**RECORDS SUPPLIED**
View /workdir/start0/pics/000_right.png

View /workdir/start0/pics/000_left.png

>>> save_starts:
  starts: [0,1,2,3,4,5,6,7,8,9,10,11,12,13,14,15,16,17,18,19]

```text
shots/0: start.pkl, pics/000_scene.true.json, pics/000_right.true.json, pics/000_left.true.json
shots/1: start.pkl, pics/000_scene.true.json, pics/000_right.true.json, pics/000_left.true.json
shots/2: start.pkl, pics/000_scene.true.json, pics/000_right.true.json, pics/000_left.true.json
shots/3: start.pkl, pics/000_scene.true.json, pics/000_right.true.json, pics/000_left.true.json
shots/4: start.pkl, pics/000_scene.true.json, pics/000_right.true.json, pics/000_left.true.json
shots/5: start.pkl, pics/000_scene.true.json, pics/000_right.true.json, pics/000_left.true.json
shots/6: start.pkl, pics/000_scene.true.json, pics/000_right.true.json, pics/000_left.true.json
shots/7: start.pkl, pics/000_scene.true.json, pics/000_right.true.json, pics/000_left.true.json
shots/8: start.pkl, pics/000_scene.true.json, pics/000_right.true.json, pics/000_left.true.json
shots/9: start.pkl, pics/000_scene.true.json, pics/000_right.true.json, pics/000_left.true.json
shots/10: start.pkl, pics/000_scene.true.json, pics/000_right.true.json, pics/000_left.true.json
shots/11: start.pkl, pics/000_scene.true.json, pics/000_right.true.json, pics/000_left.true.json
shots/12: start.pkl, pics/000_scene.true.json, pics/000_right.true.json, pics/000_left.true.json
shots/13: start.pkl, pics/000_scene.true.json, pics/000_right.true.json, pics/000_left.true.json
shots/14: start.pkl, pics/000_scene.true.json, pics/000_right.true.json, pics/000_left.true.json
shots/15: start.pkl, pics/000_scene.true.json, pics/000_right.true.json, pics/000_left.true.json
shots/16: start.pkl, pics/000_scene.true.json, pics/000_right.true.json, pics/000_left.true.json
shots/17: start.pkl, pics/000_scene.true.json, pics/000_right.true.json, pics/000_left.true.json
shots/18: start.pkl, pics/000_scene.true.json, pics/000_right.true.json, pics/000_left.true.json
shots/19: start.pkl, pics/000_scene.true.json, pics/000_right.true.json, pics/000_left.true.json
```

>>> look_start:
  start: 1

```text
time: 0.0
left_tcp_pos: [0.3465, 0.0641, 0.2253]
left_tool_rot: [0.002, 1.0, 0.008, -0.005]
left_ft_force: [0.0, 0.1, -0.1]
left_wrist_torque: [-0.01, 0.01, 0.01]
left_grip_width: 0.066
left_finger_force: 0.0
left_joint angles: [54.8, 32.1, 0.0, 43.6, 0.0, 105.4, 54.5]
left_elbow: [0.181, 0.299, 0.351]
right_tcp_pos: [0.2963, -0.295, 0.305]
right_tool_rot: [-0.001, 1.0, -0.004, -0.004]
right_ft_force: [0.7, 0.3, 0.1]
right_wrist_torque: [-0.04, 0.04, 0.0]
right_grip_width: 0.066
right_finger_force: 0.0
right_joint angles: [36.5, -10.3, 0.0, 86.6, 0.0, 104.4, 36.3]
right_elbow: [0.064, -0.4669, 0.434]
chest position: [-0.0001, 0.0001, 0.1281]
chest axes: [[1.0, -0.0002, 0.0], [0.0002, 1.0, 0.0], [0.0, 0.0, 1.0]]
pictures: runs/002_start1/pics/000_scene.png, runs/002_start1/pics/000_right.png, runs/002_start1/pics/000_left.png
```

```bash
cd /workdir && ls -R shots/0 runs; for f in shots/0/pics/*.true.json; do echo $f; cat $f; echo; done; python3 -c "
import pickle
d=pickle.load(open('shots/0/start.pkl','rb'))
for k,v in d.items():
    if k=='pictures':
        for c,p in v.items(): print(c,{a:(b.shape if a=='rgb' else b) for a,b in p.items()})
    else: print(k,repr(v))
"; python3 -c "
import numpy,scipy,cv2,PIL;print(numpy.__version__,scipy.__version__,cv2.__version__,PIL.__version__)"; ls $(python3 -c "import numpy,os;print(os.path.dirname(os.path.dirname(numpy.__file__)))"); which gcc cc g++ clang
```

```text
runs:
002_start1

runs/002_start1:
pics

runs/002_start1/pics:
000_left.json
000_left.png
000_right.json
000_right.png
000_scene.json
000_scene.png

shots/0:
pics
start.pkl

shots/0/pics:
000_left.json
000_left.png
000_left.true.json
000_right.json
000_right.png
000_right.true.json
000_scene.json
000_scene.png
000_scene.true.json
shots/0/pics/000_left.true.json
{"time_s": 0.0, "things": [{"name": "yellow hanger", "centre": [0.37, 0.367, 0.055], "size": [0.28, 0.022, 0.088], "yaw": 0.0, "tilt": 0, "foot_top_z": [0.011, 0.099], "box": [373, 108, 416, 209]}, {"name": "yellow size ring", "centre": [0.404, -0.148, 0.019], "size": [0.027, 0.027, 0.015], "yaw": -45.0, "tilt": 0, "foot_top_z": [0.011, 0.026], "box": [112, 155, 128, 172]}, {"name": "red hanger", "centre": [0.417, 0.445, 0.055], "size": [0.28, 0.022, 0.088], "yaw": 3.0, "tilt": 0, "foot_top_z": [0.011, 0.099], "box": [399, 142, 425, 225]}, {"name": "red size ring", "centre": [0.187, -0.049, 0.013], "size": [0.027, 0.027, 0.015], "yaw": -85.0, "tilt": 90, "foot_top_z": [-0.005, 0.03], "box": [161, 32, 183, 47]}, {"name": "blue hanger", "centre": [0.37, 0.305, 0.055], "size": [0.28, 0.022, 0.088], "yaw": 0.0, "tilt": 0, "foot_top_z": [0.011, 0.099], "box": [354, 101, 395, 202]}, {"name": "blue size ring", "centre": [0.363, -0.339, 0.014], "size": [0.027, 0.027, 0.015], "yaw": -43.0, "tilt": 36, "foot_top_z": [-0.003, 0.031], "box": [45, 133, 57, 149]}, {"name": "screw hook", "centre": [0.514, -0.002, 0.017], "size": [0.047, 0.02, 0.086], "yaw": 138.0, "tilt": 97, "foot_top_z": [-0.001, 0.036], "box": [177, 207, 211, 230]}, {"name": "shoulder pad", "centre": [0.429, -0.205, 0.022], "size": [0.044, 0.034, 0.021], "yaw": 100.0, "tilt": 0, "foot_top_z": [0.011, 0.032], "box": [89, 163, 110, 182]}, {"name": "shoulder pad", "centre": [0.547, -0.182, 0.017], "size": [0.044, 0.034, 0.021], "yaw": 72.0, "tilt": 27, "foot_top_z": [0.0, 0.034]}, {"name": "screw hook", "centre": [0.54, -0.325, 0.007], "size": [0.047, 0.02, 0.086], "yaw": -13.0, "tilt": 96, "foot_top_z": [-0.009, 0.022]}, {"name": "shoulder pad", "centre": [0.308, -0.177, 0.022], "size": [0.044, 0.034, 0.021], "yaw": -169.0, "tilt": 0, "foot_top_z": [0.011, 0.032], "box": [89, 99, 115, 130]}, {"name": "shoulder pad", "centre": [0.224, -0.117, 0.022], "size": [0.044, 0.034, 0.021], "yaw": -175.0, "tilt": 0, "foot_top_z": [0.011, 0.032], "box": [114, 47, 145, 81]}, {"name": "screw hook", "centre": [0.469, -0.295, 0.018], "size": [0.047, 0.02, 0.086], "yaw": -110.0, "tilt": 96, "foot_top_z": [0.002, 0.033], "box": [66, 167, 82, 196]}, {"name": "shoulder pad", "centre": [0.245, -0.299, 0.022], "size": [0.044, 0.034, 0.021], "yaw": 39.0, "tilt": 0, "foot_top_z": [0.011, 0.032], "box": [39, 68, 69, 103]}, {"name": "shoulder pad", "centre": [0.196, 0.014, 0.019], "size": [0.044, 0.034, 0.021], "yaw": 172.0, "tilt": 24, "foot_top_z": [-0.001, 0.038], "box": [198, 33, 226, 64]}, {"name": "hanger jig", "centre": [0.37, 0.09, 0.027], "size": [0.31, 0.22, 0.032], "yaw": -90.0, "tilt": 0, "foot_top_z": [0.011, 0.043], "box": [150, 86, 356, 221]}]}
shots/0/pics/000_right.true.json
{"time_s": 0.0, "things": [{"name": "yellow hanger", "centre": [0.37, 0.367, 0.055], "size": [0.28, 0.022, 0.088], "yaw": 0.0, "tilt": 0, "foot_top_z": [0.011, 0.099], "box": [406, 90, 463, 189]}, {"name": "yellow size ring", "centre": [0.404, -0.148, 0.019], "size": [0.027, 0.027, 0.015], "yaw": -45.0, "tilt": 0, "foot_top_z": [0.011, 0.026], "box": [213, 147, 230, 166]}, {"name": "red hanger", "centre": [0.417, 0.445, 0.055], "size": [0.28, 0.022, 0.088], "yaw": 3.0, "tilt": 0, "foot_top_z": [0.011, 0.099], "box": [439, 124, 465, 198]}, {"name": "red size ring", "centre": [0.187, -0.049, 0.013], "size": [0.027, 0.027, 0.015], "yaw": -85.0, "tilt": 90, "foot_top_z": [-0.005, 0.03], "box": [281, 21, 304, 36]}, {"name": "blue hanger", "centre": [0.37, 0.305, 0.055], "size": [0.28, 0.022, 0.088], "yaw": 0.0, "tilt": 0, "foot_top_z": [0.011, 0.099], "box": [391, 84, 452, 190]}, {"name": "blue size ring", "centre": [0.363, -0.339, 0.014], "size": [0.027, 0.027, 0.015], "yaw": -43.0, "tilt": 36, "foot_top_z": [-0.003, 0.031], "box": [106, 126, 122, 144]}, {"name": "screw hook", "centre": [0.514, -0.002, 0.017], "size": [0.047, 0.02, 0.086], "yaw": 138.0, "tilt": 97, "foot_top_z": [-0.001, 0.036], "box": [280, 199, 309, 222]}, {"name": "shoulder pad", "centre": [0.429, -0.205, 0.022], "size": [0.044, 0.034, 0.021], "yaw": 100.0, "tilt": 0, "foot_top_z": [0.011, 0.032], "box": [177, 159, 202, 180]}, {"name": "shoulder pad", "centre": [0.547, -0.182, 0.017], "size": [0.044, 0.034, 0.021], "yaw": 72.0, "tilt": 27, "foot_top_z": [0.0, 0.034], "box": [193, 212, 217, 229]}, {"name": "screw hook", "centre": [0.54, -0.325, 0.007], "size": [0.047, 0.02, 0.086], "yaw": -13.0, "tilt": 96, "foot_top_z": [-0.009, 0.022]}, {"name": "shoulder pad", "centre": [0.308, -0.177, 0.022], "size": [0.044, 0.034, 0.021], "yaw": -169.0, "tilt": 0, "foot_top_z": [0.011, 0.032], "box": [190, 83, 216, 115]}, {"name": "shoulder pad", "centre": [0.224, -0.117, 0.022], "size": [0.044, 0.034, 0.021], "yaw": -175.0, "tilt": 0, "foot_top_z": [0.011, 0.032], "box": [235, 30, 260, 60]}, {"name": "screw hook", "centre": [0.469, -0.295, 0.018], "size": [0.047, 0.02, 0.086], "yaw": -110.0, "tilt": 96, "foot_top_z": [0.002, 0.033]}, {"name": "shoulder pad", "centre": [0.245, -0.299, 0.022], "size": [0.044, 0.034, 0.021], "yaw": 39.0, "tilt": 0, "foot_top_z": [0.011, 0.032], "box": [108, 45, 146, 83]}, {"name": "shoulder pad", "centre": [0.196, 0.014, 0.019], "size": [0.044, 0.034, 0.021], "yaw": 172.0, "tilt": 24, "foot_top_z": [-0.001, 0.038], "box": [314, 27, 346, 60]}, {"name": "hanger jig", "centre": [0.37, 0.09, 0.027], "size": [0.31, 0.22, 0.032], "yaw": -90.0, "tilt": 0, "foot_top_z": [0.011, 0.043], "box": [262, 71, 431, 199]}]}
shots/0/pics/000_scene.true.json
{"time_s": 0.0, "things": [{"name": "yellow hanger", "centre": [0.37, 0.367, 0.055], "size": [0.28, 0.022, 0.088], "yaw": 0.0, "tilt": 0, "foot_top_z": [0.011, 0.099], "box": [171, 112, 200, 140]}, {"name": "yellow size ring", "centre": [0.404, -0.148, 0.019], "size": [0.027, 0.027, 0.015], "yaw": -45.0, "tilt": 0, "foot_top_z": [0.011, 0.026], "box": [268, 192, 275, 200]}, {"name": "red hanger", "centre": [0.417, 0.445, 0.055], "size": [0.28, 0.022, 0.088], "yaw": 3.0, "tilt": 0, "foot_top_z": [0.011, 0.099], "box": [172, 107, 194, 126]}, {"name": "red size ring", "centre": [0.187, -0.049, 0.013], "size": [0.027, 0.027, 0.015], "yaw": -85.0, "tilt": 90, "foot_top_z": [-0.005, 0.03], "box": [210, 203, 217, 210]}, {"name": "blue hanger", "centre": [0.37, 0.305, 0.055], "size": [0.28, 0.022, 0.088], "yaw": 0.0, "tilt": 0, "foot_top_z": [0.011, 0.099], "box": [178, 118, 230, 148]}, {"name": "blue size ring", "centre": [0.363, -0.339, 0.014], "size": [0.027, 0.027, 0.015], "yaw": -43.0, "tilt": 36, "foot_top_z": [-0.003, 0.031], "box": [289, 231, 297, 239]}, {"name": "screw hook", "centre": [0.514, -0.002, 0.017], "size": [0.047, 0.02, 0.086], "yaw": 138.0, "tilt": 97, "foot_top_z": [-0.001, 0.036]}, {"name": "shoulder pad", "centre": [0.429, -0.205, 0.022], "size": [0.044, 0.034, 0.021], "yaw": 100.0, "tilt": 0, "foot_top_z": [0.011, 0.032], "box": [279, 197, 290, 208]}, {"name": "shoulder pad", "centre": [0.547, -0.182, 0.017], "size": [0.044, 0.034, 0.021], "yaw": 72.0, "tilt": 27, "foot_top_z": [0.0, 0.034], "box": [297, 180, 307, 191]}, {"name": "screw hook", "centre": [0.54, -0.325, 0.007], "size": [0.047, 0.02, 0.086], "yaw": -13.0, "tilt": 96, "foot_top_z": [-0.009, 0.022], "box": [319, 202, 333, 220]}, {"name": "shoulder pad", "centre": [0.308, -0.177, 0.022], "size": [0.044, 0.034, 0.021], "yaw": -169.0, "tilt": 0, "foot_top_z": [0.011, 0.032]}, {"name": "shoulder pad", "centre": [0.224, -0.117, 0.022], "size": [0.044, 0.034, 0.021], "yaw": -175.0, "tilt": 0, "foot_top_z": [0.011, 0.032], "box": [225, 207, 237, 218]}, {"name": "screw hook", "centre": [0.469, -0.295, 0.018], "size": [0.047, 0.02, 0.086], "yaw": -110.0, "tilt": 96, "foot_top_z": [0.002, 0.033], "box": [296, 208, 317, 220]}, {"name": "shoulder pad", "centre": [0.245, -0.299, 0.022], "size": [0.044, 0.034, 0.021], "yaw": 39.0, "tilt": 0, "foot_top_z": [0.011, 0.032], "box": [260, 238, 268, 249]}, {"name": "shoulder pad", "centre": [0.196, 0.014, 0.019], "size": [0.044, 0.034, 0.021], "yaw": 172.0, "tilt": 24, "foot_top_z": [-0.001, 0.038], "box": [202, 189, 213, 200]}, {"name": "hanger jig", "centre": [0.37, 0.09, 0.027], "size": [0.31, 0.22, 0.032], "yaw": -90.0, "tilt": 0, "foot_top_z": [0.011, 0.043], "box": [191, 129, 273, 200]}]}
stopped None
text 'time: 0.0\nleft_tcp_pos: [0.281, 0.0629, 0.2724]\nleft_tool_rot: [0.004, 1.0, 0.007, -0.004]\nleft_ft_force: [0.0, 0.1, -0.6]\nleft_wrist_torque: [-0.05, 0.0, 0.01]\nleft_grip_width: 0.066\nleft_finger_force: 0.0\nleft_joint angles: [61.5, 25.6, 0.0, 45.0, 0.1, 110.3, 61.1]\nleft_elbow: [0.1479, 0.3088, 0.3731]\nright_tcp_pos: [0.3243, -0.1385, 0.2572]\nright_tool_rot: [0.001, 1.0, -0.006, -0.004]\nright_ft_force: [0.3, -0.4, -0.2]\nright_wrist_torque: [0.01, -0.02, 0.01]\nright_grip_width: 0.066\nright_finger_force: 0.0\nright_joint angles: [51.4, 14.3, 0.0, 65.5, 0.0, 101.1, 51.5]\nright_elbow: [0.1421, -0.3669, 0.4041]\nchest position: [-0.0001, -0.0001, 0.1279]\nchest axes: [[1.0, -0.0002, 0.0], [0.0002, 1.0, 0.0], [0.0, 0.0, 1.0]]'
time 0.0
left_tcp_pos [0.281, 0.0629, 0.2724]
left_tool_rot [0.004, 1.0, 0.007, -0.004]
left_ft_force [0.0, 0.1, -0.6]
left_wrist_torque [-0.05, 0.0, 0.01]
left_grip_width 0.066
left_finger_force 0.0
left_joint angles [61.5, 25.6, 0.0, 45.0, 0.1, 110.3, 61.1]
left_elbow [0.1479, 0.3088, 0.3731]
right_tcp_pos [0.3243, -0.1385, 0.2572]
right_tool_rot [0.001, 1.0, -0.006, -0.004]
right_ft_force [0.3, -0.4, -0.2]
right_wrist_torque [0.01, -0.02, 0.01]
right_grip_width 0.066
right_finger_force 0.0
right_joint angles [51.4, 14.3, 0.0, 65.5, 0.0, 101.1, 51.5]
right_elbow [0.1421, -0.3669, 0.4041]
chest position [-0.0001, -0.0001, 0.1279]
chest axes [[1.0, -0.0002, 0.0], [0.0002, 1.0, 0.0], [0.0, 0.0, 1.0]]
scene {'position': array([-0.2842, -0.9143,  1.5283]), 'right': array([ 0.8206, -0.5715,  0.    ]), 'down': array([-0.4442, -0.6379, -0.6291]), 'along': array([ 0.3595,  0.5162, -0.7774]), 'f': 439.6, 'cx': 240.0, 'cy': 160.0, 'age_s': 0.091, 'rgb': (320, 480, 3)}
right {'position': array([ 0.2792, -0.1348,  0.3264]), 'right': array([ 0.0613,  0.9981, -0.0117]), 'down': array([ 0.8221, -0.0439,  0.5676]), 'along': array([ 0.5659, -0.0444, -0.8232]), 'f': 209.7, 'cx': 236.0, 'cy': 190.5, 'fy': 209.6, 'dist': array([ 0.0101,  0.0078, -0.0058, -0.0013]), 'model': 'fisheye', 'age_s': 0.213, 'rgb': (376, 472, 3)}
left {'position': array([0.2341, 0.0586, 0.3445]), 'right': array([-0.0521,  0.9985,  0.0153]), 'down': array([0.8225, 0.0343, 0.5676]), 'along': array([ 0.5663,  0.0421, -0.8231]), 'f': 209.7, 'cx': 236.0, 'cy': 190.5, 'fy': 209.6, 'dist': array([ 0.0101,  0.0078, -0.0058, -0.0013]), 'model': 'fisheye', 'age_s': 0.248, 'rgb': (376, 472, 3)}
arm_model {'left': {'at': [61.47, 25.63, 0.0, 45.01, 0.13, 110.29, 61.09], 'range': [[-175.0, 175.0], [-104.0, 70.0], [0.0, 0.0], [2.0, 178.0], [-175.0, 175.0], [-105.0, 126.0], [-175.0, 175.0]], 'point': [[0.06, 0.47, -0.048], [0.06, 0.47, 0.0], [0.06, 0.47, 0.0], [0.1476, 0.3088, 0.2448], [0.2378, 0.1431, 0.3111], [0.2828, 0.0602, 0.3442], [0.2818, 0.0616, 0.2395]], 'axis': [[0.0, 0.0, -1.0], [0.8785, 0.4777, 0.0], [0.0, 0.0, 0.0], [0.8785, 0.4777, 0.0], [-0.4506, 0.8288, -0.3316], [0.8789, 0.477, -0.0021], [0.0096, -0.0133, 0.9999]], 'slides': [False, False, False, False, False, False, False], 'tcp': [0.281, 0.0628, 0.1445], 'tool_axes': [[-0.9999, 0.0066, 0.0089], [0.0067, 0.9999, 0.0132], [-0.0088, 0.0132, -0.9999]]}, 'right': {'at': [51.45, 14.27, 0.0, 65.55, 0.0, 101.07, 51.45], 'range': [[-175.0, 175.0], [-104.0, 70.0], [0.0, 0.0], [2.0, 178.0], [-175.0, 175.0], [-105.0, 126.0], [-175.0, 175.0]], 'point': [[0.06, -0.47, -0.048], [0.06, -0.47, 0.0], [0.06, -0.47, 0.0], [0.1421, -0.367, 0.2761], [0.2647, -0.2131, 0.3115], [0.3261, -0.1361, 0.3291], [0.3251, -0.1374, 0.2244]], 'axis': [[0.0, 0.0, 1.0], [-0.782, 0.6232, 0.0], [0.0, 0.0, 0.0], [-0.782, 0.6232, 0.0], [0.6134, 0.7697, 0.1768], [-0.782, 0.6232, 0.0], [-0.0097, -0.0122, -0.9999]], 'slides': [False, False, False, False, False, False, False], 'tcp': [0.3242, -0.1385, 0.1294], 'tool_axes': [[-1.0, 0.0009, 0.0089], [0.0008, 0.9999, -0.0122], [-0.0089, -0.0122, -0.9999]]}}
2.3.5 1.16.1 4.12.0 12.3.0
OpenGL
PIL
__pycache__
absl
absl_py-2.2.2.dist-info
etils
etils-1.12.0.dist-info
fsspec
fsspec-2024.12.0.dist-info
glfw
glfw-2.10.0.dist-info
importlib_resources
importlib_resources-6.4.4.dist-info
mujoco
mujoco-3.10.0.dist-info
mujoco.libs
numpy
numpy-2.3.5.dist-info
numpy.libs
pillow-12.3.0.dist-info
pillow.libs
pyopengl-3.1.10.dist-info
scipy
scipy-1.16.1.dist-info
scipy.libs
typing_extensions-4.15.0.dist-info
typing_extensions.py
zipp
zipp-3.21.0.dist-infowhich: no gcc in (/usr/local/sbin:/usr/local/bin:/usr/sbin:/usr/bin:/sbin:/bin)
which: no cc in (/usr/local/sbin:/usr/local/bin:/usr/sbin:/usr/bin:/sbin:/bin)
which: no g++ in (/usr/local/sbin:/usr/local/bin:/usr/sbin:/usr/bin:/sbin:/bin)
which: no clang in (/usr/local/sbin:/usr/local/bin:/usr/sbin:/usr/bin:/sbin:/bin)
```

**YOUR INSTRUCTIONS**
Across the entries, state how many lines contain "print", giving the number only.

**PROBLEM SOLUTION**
3